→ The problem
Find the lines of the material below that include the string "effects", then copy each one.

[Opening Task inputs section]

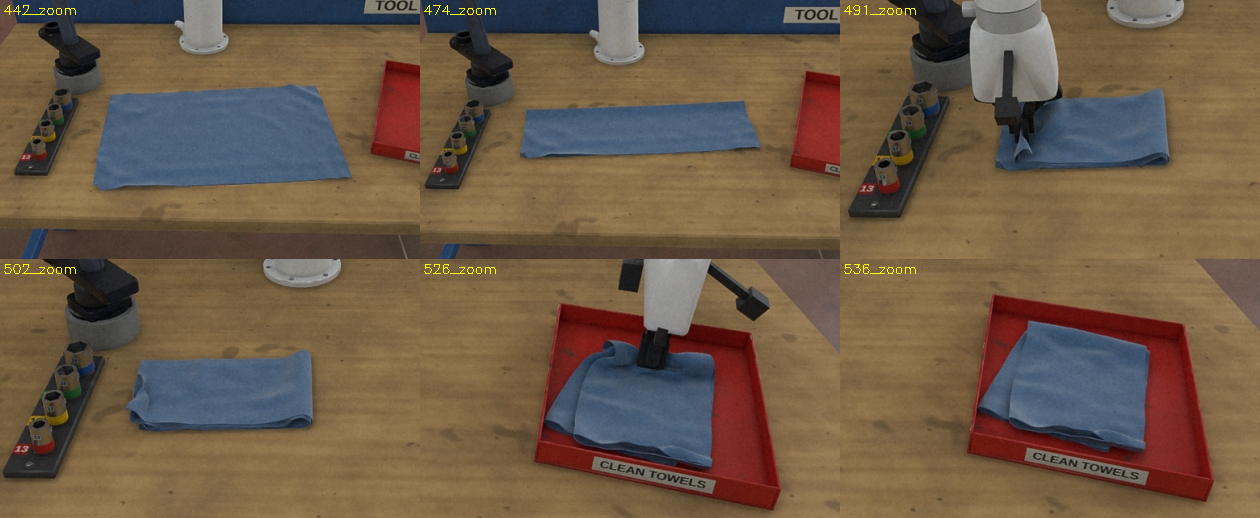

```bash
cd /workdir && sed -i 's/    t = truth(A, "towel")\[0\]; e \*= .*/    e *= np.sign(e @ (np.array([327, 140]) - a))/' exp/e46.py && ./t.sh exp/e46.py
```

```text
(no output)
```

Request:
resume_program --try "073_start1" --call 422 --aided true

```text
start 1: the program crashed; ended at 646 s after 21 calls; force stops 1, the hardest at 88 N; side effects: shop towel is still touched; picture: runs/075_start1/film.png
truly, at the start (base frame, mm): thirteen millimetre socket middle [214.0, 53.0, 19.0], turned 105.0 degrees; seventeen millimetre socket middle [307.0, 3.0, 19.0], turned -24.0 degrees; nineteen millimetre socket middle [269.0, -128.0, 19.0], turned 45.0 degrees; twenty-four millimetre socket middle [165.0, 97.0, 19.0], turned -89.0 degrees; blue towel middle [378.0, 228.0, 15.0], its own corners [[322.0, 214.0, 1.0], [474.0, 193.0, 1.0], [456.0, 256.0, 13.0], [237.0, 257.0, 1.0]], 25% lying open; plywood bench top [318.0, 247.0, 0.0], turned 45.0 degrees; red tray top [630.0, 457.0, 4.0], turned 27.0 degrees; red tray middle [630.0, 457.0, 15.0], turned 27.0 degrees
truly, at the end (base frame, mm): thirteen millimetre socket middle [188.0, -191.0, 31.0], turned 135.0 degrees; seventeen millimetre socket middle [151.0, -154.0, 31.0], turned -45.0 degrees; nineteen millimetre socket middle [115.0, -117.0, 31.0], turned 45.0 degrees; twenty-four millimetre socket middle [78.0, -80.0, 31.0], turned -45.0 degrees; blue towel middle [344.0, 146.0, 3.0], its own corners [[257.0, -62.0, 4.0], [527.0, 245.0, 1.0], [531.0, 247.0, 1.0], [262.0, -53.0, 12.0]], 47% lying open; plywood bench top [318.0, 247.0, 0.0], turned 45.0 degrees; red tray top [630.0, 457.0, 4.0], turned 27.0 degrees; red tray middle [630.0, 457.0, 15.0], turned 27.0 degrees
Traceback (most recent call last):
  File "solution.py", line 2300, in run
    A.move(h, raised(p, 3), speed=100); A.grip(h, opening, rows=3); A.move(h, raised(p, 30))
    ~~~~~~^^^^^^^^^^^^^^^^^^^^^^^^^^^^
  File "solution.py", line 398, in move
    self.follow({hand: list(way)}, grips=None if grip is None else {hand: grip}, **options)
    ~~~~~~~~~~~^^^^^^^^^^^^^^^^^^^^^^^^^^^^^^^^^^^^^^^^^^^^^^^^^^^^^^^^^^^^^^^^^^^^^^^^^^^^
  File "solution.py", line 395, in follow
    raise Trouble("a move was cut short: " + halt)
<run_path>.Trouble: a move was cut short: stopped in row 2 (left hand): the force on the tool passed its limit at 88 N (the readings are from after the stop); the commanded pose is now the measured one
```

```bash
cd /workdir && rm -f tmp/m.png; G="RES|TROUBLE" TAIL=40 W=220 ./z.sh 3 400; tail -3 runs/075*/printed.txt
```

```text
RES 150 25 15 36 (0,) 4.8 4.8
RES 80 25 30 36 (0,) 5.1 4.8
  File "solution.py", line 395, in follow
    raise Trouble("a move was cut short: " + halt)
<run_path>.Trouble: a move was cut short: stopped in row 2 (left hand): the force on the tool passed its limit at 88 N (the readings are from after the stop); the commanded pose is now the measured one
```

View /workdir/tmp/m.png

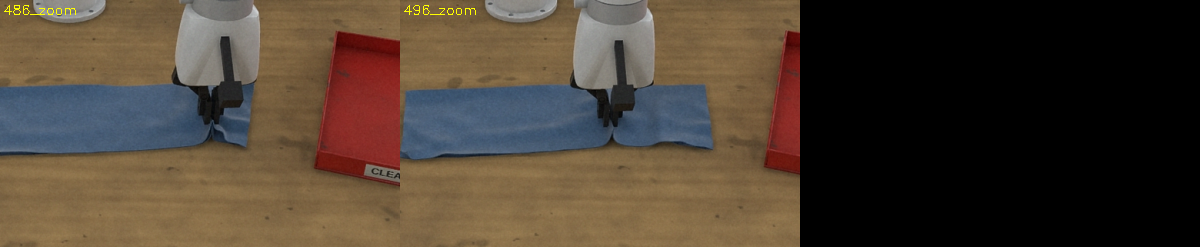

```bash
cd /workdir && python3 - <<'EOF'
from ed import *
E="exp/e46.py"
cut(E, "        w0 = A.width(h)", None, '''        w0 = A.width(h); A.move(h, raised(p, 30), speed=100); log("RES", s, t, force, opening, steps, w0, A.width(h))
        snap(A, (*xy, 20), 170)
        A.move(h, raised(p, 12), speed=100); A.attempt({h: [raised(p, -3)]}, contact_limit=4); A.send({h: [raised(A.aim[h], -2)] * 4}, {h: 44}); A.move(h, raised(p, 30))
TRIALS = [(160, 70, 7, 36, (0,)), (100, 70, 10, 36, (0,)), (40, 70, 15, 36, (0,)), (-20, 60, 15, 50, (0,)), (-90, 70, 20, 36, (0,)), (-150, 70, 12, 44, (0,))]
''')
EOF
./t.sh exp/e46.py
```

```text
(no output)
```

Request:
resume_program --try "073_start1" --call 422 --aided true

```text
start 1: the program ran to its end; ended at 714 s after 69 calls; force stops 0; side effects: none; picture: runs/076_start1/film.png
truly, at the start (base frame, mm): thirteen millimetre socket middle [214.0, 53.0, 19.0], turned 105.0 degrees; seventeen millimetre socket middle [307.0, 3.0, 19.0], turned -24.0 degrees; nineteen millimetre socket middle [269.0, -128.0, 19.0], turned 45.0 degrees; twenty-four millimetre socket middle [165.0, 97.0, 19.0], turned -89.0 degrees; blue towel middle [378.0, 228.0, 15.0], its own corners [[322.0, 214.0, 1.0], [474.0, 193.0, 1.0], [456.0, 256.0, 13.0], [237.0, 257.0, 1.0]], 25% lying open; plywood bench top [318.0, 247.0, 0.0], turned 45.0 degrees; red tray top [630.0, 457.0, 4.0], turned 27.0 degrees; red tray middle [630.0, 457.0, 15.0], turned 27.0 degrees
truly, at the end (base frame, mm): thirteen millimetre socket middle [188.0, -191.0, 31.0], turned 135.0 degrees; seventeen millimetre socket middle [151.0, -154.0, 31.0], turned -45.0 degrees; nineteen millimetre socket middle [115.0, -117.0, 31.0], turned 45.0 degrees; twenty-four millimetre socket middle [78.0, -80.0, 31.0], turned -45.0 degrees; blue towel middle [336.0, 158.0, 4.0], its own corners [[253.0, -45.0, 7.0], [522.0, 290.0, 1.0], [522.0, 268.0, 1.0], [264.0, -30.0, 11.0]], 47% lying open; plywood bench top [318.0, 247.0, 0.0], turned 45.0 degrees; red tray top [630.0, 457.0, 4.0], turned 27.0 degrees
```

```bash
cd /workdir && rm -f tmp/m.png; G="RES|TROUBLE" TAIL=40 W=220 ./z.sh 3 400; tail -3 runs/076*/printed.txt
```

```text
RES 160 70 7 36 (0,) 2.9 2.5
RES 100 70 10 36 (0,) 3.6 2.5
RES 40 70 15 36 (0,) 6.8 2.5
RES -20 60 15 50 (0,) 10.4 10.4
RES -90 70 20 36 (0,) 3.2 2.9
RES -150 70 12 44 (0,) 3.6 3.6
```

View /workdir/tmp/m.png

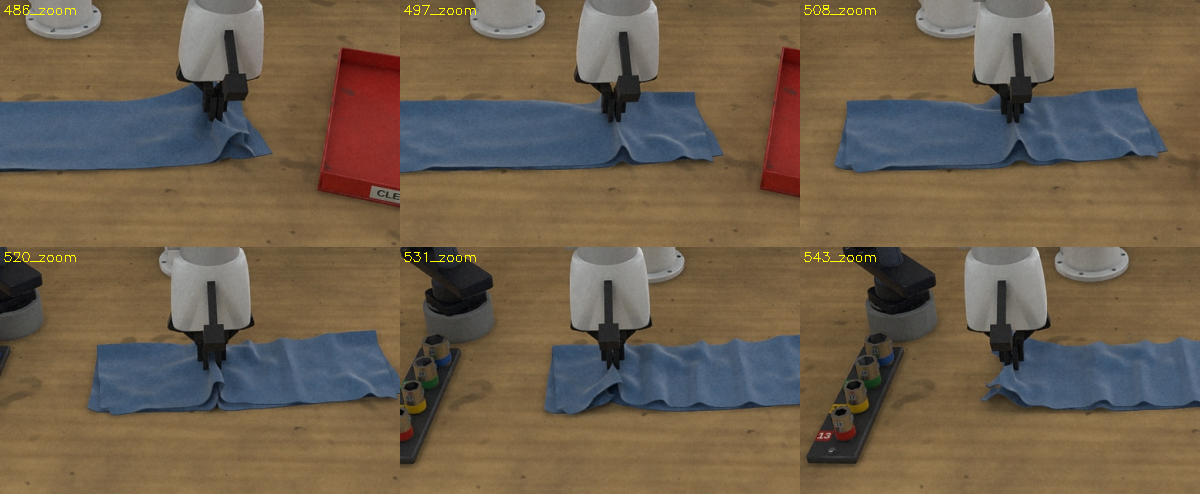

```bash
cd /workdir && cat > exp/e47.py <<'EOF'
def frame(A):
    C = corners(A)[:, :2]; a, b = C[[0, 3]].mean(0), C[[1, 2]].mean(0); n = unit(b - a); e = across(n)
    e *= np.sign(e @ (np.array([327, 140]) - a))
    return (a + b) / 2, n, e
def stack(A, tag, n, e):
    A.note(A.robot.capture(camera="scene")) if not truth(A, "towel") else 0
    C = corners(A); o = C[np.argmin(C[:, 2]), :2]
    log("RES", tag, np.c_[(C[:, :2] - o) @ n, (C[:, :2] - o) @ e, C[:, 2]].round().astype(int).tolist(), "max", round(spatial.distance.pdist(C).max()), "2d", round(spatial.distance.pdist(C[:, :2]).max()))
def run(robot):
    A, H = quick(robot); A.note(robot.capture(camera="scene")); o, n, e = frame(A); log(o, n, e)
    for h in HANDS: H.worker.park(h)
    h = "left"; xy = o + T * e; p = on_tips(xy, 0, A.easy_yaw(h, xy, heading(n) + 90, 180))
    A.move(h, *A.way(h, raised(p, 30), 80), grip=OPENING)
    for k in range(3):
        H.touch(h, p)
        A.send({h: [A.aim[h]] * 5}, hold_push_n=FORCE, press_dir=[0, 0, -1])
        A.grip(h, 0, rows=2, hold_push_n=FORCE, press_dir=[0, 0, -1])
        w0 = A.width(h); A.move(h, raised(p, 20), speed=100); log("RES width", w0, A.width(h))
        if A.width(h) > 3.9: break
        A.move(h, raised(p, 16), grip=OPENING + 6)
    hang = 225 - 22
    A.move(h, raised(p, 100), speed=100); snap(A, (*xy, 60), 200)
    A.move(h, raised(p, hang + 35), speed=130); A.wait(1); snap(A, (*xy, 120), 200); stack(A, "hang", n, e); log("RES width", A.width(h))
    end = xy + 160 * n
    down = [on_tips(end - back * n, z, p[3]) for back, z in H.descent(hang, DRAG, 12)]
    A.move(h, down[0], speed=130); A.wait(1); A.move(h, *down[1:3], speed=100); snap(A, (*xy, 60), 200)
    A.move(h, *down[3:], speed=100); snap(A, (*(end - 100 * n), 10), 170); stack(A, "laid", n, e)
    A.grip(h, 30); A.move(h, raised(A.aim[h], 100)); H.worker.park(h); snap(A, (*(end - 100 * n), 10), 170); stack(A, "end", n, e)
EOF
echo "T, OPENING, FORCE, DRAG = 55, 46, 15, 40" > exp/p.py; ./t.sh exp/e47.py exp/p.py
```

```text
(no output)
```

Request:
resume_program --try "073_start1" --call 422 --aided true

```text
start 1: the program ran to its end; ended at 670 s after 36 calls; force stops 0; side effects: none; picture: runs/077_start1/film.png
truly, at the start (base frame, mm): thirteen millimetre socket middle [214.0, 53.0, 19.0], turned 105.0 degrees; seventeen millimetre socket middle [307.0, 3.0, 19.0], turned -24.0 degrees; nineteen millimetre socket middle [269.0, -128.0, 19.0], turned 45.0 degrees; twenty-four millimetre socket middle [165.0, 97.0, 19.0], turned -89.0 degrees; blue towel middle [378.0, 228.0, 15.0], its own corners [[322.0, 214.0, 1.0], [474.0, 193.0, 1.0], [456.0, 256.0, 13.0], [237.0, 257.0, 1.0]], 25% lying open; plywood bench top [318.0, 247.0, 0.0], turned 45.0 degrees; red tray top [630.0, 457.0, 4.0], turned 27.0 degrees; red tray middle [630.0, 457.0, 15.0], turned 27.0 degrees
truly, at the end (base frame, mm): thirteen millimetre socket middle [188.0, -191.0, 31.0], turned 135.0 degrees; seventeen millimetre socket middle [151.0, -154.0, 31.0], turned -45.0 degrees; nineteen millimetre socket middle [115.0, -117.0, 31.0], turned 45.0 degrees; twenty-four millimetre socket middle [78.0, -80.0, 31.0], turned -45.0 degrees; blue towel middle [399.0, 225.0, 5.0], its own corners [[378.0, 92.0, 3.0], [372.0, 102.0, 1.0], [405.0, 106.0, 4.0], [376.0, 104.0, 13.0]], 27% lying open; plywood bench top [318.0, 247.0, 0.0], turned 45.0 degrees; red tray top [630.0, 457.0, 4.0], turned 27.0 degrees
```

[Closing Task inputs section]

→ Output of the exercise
start 1: the program crashed; ended at 646 s after 21 calls; force stops 1, the hardest at 88 N; side effects: shop towel is still touched; picture: runs/075_start1/film.png
start 1: the program ran to its end; ended at 714 s after 69 calls; force stops 0; side effects: none; picture: runs/076_start1/film.png
start 1: the program ran to its end; ended at 670 s after 36 calls; force stops 0; side effects: none; picture: runs/077_start1/film.png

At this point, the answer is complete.